Her third video took an even darker turn, urging single women to target federal agents through dating apps.
“Get on Tinder, get on Hinge, find these guys,” she said.
“Bring some Ex-Lax and put it in their drinks. Get them sick. Just enough to incapacitate them and get them off the street for the next day.”
She concluded with a call for coordination and surveillance.
“Let’s make their lives f—— miserable,” she said.
“Where’s the hotel where they eat? Who makes that breakfast? Let’s find them.”
The compilation of these clips was later shared by Libs of TikTok, sparking national outrage.
Hospital Investigation and Police Involvement
After the videos gained traction, VCU Health confirmed the nurse was immediately removed from duty and barred from hospital facilities.
“The content of the videos is highly inappropriate and does not reflect the integrity or values of our health system,” VCU told Fox News Digital.
VCU Police have launched an active investigation while hospital administrators review potential licensing and employment consequences.
Pattern of Escalating Attacks on ICE
This incident is not happening in isolation. Across the country, healthcare workers and activists have increasingly inserted themselves into ICE operations, sometimes violently.
In Minneapolis, a federal officer was allegedly seriously injured during an anti-ICE confrontation. In California, two surgery center employees were charged with felony assault after allegedly blocking ICE agents from arresting an illegal immigrant who fled into their clinic.
Federal law clearly states that assaulting, obstructing, or interfering with federal officers is a serious crime. That includes using drugs, chemical agents, or physical barriers to impede lawful arrests.
Healthcare professionals are not exempt. In fact, their access to restricted medications and medical facilities raises the stakes even higher.
What the Media Leaves Out
The nurse’s videos openly encouraged poisoning federal agents, drugging them without consent, and coordinating harassment at their living quarters.
Each of those actions violates multiple federal statutes.
Yet much of the media coverage glosses over the bigger picture. Trump’s immigration enforcement operations have focused heavily on illegal immigrants with criminal records, not random families or asylum seekers.
ICE operations in Minneapolis and elsewhere specifically targeted individuals with prior convictions.
The people being shielded by left-wing officials are not innocent victims. They are repeat lawbreakers.

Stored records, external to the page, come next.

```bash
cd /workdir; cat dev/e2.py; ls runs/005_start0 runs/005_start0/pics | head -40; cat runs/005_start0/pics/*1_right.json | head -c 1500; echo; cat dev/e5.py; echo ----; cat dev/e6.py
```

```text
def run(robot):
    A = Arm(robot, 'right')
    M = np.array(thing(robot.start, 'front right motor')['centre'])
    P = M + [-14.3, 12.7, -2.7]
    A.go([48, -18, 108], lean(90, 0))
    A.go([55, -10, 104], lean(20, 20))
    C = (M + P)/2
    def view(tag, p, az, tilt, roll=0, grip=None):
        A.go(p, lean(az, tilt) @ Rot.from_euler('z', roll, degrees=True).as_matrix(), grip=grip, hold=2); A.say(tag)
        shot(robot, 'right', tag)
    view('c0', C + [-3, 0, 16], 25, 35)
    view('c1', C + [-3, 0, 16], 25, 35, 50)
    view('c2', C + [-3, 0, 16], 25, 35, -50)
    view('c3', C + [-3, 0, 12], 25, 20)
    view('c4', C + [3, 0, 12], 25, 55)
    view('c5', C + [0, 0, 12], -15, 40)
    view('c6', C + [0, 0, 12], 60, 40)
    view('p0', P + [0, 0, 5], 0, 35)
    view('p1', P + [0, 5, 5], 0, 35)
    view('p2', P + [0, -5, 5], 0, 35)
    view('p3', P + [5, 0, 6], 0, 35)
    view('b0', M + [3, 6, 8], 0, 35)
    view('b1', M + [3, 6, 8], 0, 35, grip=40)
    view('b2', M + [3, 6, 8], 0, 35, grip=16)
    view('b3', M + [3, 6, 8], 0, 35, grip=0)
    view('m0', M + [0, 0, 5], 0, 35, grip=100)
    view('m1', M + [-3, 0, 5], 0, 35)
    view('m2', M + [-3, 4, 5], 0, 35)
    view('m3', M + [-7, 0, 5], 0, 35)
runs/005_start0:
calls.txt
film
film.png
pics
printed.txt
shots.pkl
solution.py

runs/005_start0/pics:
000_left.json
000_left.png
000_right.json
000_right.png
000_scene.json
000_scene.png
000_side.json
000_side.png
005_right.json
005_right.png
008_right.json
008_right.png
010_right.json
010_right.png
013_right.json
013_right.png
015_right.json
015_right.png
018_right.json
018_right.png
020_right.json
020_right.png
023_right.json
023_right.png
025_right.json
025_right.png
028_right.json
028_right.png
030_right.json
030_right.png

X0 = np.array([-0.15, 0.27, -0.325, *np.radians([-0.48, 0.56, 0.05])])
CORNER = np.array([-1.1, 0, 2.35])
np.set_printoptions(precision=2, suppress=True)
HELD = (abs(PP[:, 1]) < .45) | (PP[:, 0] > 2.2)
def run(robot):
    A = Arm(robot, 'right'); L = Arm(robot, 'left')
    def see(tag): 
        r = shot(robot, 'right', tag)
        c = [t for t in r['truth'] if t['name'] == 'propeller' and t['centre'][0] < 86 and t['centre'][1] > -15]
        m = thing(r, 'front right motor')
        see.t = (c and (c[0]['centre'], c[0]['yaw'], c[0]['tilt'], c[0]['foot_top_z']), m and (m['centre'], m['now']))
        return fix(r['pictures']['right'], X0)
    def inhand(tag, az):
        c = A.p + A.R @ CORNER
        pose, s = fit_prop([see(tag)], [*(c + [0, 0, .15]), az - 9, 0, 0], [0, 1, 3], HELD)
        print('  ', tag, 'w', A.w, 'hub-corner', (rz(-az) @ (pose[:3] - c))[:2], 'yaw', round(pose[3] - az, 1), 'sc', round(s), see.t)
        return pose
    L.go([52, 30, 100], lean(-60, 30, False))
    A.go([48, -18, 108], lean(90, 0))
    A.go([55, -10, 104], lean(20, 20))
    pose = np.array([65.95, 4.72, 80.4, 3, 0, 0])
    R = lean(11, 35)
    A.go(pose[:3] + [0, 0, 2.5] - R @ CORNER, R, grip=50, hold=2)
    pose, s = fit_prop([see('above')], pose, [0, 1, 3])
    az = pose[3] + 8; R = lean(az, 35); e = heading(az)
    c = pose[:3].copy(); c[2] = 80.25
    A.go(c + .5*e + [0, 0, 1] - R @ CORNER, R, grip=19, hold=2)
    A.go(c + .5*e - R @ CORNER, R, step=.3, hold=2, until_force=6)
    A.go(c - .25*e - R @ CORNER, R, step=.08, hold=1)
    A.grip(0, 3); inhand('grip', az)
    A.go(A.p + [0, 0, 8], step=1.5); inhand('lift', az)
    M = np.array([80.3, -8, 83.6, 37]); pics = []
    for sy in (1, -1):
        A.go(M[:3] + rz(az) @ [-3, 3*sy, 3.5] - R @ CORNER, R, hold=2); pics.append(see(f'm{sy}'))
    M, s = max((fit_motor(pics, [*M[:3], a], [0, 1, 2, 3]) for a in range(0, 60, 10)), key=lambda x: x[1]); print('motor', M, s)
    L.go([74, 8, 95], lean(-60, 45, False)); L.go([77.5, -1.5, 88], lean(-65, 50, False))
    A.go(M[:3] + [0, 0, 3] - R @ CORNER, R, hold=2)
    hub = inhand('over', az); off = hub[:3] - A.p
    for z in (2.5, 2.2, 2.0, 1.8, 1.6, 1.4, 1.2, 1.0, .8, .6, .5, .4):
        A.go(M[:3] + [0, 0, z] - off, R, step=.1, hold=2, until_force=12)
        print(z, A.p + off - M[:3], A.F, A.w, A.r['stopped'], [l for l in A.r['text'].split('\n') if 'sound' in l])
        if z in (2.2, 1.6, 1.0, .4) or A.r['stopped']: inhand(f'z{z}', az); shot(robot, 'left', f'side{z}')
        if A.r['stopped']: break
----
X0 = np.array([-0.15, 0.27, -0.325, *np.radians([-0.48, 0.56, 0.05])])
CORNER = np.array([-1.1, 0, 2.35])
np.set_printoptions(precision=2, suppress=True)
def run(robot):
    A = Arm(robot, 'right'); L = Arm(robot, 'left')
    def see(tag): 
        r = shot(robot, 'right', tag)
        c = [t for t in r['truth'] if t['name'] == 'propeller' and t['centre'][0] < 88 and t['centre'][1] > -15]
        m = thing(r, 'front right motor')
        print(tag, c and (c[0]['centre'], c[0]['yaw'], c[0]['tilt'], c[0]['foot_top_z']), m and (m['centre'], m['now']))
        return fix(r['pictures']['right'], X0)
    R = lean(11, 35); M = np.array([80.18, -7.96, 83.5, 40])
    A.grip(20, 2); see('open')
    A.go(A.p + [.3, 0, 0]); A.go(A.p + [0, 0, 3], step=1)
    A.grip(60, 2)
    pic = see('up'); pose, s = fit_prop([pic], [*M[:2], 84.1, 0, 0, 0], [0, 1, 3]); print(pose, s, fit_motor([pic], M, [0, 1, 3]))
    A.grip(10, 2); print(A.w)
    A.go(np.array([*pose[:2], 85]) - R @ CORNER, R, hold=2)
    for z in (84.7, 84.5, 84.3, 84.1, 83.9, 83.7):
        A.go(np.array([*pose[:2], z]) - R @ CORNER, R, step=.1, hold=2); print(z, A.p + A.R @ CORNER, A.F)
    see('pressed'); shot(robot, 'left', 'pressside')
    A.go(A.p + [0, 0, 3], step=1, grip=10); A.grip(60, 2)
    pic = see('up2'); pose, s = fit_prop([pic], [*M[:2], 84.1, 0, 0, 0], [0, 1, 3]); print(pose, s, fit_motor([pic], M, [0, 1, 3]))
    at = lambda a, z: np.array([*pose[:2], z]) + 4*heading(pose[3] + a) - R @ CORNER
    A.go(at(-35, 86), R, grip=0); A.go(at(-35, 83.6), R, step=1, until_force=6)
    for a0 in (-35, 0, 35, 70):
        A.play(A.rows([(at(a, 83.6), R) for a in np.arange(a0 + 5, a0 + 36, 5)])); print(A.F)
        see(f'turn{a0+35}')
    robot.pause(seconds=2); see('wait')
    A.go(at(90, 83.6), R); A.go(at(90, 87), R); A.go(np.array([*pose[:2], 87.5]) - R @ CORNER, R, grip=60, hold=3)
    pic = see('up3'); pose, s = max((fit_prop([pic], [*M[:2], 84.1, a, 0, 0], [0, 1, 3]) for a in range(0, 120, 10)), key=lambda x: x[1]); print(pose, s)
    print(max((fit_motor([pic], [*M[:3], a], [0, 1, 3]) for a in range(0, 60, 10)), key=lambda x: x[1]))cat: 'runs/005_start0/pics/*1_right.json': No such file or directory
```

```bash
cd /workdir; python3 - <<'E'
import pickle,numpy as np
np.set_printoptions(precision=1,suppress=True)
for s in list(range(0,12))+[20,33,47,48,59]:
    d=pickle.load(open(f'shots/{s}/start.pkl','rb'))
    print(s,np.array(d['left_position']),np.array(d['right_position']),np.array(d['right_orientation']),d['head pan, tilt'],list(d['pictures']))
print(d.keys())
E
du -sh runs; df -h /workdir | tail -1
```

Political Climate Fuels Extremism
Democratic leaders like Jacob Frey and Tim Walz have repeatedly clashed with federal enforcement, sending a message that resistance is not only acceptable but encouraged.
That political atmosphere has consequences.
It creates a culture where a nurse with access to dangerous drugs believes she can call for attacks on federal law enforcement and be cheered on by activists.
Accountability Must Follow
The Justice Department now faces a choice. Allow this behavior to be excused as rhetoric, or enforce the law.
If prosecutors follow the statute, the nurse could face federal charges and permanent loss of her nursing license.
Hospitals nationwide should take notice. Allowing politically radicalized staff access to controlled substances while openly advocating violence against law enforcement is a recipe for disaster.
VCU Health says the nurse does not represent its values. But she was hired, trained, and credentialed within their system.
The real question is how many others think the same way but stayed quiet.
Because encouraging poisonings, drugging people without consent, and coordinating attacks is not protest.
It is not resistance.
It is criminal extremism.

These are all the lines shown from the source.